3.2　Temporal and spatial distributions of emissions from coal stoves in Beijing

Fig.4（a）shows the monthly profiles of emission variations from coal stoves based on the analysis of variation of monthly residential coal consumption.These data are derived from the statistical reports produced by local authorities.Although significant differences are present in the monthly profiles for various pollutants，a common feature of the profiles is that the emissions of air pollutants in the cold winter season are much higher than those in the other three seasons due to the increased indoor heating demand.In contrast，the lowest emissions occurred in the hot summer season，when the demand for hot water is lowest and home heating is not required，which leads to the much less coal consumption（Liu et al.，2013；Schleicher et al.，2015）.This situation of elevated emissions in winter plus the unfavorable meteorological conditions has inevitably contributed to the increasingly severe haze pollution episodes during the recent winters in Beijing（Porter et al.，2015）.

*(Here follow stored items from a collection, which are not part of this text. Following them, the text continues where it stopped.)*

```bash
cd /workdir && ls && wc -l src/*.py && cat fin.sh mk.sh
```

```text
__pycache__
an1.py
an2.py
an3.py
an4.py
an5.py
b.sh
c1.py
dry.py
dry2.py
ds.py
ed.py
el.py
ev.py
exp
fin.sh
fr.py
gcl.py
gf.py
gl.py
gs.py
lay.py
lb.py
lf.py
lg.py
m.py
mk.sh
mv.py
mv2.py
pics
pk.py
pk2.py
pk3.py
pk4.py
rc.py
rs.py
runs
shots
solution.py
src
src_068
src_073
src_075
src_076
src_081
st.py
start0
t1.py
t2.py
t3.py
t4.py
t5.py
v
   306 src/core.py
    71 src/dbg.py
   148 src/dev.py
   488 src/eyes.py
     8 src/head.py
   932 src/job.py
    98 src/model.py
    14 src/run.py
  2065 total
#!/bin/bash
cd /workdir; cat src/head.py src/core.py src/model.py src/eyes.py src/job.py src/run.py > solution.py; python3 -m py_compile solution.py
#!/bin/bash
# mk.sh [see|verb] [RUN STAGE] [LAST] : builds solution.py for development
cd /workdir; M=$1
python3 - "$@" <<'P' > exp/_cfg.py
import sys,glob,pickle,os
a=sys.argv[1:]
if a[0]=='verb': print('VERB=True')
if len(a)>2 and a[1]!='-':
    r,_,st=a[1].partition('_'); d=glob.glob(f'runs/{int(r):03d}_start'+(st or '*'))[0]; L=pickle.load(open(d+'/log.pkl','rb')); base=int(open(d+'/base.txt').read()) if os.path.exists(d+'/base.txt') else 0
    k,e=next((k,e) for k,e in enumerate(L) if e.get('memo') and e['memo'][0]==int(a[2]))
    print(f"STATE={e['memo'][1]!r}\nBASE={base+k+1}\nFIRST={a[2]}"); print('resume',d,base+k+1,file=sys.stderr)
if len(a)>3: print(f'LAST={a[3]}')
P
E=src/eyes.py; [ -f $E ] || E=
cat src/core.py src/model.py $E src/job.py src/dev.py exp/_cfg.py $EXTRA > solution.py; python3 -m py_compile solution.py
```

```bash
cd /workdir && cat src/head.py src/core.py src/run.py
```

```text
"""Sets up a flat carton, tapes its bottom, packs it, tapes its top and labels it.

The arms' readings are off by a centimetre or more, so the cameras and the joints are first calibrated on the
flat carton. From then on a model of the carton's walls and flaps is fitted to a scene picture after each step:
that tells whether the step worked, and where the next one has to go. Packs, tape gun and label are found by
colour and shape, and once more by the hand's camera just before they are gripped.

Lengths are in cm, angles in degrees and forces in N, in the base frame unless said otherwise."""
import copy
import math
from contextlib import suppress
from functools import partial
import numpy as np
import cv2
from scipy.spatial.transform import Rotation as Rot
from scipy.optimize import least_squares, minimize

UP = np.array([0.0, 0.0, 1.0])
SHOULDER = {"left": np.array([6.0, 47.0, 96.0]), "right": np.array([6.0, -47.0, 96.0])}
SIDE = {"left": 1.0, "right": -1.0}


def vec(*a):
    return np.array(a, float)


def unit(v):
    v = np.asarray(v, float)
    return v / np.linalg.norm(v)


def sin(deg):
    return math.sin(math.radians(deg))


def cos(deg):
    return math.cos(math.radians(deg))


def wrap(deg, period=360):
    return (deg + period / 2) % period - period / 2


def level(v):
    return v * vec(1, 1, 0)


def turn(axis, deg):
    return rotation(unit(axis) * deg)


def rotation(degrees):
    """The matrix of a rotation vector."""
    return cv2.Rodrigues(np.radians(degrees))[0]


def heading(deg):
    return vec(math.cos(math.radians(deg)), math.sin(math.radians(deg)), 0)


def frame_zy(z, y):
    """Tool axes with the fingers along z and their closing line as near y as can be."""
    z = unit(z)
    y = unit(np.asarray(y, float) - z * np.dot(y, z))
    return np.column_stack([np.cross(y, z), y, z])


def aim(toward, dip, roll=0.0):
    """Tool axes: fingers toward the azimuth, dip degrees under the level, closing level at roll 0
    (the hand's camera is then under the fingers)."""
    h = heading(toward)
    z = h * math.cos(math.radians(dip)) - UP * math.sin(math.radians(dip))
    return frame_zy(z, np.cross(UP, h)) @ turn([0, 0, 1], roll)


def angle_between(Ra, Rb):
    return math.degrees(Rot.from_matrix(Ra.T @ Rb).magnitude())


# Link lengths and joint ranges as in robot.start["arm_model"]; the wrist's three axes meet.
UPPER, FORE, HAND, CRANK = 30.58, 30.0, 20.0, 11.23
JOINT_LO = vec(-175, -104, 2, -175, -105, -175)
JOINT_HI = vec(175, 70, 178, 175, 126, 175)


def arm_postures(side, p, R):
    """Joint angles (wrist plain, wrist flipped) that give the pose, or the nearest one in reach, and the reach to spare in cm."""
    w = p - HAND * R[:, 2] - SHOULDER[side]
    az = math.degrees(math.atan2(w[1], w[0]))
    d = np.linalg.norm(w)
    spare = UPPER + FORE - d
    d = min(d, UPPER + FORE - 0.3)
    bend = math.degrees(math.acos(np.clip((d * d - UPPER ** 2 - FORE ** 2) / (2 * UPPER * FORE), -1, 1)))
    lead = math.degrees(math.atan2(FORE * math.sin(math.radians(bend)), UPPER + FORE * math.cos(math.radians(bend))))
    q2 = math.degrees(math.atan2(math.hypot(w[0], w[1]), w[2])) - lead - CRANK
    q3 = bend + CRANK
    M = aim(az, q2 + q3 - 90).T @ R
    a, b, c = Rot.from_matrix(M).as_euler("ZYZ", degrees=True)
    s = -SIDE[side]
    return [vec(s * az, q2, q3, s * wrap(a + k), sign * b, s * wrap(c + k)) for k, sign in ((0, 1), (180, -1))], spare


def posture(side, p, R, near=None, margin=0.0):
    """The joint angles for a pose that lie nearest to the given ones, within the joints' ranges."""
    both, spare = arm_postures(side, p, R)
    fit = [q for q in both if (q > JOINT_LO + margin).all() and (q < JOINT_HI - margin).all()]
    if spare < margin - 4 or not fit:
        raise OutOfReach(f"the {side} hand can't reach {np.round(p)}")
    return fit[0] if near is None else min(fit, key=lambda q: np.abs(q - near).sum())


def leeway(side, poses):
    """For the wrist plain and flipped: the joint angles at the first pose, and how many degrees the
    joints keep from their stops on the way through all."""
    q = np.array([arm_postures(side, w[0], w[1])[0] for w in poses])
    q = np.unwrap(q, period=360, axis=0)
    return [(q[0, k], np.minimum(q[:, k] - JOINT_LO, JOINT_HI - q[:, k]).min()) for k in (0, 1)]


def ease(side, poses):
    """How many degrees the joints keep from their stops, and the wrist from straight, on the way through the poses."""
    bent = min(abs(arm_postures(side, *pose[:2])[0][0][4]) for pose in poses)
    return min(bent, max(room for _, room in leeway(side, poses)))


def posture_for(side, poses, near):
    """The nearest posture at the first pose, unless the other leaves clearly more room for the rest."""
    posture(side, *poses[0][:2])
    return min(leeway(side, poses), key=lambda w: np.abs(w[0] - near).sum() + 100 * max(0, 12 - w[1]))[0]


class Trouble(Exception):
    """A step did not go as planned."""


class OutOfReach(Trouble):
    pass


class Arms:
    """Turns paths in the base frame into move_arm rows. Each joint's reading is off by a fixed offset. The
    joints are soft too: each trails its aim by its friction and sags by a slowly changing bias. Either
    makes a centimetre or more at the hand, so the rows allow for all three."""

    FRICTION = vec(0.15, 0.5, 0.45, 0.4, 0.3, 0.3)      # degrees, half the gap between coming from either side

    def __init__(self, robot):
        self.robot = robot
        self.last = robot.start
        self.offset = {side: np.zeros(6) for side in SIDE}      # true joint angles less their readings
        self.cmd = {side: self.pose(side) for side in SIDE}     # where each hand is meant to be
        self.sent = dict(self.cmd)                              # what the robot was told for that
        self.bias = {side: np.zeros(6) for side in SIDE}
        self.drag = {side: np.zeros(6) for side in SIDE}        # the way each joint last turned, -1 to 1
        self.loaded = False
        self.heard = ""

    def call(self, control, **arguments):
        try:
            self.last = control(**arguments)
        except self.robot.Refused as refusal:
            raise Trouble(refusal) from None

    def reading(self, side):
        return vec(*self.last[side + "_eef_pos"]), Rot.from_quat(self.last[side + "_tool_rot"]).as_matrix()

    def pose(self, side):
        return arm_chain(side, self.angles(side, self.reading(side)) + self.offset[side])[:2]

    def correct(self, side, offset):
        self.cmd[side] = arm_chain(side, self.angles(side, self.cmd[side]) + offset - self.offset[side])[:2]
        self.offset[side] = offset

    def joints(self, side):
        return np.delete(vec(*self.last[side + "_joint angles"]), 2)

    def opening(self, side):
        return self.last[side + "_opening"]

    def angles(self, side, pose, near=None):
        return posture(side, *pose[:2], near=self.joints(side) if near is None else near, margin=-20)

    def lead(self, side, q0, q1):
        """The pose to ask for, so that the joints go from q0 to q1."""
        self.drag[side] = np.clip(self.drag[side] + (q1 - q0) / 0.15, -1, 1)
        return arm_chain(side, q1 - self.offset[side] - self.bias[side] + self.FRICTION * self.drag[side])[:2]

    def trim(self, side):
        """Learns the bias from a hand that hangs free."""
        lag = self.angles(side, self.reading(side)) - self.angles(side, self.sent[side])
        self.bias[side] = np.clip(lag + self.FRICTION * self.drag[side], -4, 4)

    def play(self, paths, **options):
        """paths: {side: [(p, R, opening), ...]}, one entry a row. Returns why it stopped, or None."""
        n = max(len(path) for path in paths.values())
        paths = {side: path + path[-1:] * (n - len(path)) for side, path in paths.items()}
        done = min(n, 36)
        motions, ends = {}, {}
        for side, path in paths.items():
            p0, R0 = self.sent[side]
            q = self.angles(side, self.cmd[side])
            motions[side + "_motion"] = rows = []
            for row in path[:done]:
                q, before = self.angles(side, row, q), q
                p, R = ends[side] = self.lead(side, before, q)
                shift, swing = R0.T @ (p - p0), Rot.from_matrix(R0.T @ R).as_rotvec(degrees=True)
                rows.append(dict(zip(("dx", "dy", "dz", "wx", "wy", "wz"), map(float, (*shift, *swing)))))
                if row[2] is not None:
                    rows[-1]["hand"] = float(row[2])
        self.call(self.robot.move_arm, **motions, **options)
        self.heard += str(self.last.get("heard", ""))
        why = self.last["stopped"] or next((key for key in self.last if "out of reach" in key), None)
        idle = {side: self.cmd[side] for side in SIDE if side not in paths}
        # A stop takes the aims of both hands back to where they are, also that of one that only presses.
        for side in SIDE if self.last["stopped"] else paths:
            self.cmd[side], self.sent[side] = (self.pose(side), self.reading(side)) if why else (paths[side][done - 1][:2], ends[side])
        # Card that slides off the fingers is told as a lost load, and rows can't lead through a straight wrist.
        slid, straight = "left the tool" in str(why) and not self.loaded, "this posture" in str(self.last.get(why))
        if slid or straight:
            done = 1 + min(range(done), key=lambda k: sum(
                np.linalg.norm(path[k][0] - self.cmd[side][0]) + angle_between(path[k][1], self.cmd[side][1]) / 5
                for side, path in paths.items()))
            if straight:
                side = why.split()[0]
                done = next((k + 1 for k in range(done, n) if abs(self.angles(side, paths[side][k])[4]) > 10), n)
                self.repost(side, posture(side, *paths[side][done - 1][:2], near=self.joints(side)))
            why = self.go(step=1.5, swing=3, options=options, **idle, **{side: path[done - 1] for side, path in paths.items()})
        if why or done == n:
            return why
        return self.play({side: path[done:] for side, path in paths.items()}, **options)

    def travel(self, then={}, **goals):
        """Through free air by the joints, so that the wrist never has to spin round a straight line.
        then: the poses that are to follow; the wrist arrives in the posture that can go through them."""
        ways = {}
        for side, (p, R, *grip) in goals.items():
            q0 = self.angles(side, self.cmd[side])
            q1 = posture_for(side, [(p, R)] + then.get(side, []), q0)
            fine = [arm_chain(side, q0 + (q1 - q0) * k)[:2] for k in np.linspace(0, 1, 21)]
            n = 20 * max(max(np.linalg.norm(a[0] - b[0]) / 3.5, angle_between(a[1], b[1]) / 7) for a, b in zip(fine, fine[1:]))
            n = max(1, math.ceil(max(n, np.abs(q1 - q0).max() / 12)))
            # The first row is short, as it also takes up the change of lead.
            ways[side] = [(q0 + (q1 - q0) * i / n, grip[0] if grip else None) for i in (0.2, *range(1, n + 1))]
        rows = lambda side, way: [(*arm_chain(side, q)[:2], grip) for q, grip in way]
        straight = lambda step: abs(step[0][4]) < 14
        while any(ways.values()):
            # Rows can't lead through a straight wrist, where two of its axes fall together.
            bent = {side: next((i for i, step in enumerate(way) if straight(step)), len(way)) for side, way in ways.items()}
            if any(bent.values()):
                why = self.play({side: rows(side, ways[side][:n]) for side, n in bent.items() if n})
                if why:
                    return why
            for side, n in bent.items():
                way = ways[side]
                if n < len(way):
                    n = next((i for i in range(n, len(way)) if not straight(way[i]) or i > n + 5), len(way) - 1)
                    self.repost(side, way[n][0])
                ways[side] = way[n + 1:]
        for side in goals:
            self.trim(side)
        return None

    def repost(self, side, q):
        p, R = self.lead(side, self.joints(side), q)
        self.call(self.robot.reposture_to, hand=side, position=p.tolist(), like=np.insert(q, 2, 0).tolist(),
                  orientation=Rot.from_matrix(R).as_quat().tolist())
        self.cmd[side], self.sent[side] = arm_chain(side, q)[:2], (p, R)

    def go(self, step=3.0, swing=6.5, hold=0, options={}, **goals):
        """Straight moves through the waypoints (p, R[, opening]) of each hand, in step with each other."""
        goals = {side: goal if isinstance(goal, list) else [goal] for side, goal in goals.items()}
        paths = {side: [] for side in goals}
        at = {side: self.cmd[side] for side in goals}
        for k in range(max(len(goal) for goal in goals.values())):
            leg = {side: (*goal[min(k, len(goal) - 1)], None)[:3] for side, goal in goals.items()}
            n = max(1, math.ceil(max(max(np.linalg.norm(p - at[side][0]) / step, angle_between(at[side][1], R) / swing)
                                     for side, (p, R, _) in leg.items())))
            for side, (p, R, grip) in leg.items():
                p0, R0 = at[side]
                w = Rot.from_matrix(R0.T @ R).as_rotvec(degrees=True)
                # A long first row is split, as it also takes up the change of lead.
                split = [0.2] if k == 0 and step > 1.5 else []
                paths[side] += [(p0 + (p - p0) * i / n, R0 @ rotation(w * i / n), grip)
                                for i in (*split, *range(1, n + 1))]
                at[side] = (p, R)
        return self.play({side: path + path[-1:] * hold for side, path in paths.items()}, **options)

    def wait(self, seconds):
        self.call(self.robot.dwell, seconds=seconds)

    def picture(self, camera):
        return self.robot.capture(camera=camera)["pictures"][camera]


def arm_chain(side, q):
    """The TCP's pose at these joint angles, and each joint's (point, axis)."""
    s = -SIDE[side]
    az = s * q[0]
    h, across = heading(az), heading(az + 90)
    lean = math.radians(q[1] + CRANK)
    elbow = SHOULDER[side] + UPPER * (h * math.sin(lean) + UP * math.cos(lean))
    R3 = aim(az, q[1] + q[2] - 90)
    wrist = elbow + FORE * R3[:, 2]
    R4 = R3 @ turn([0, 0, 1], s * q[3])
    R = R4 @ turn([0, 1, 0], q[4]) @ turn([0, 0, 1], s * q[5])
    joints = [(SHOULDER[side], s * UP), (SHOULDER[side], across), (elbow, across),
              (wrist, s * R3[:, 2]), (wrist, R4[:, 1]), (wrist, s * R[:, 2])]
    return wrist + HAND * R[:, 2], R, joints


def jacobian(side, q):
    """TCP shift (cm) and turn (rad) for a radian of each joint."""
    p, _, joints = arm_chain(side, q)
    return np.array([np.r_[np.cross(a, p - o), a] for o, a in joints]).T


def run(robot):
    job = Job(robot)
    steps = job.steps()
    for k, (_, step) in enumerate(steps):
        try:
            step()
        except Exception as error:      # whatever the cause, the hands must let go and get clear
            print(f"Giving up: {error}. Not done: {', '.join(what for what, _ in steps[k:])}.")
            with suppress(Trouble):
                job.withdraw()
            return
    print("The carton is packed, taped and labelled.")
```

Coal combustion is the major source of SO2 emissions to the atmosphere，so we choose SO2 as a tracer to determine the relationship between monthly profiles of SO2 emissions from coal stoves and the average monthly atmospheric SO2 concentration（see Fig.4（b））.Although many factors affect the monthly concentration of air pollutants in the atmosphere，including emissions from both industrial and residential coal use，meteorological condition and so on.The monthly variation of SO2 emissions from industrial coal use was small，which contributed the basic year-round SO2 concentrations.Here，we mainly intended to show some links between monthly variation profiles of HAPs emissions from coal stoves and monthly average atmospheric SO2 concentrations.As discussed above，similar variations in the trends occur in different seasons.Both the highest SO2 emissions from coal stoves and the peak SO2 concentrations occur in winter.Hence，strengthening control of SO2 emissions from coal stoves in winter will significantly lower the annual average and peak concentrations of SO2 and other pollutants in the atmosphere of Beijing.

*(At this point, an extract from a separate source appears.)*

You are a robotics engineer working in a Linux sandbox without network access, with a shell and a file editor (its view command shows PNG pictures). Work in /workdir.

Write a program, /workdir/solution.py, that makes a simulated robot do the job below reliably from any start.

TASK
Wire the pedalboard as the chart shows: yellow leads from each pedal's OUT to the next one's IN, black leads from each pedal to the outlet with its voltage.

There are differences in coal quality used in the urban and rural areas.The coal used in the urban area was entirely anthracite.In the rural area，only 5%～15% of the coal was anthracite，and 85%～95% of the coal was bituminous.Emissions of primary air pollutants from coal-fired stoves in Beijing are predominantly located in rural and suburban areas，especially the rural-urban fringe zone，including the center of Changping District，the southeastern part of Tongzhou District and the southeastern part of Fangshan District，which are characteristically close to the main Six Ring road.These areas have convenient traffic access and relatively low housing and rental prices，which have attracted a significant migrant floating population to settle down.Due to the lack of natural gas sources and other centralized heating options，coal-fired stoves have become the most popular sources of heat in winter，causing extremely serious air pollution in the rural-urban fringe zones as a result of the low chimney height and high emission intensity.

Because urban areas adopted a series of enforcement measures to control residential coal combustion，including the establishment of the High-Polluting Fuel Ban Area，residential coal-to-electricity conversion in cultural preservation districts，electricity price allowances and other economic incentive measures，the center districts of Beijing has achieved much lower pollution levels associated with residential coal consumption than nearby surrounding areas（see Fig.5）.

3.3　Uncertainties

Several factors influence the estimation of atmospheric emissions from coal stoves in Beijing，including the reliability of activity levels and the adopted specific EFs for various pollutants.To better understand the uncertainties in our inventory，a Monte Carlo simulation is adopted to quantify the potential uncertainties of key HAPs emissions from coal stoves.By means of 8，000 rounds of repeated sampling，uncertainties in the investigated data on activity level and EFs are transmitted to the output via simulation equations.Detailed information about the input parameters and results（expressed as the lower and upper bounds of a 95% confidence interval，CI，around a central estimate）is thereby obtained.The input parameters of specific activity and emission factors，with corresponding statistical distributions are determined based on the authors’ judgment or the related published literature（Qiu et al.，2014；Tian et al.，2012；Zhao et al.，2011），as listed in Table 2.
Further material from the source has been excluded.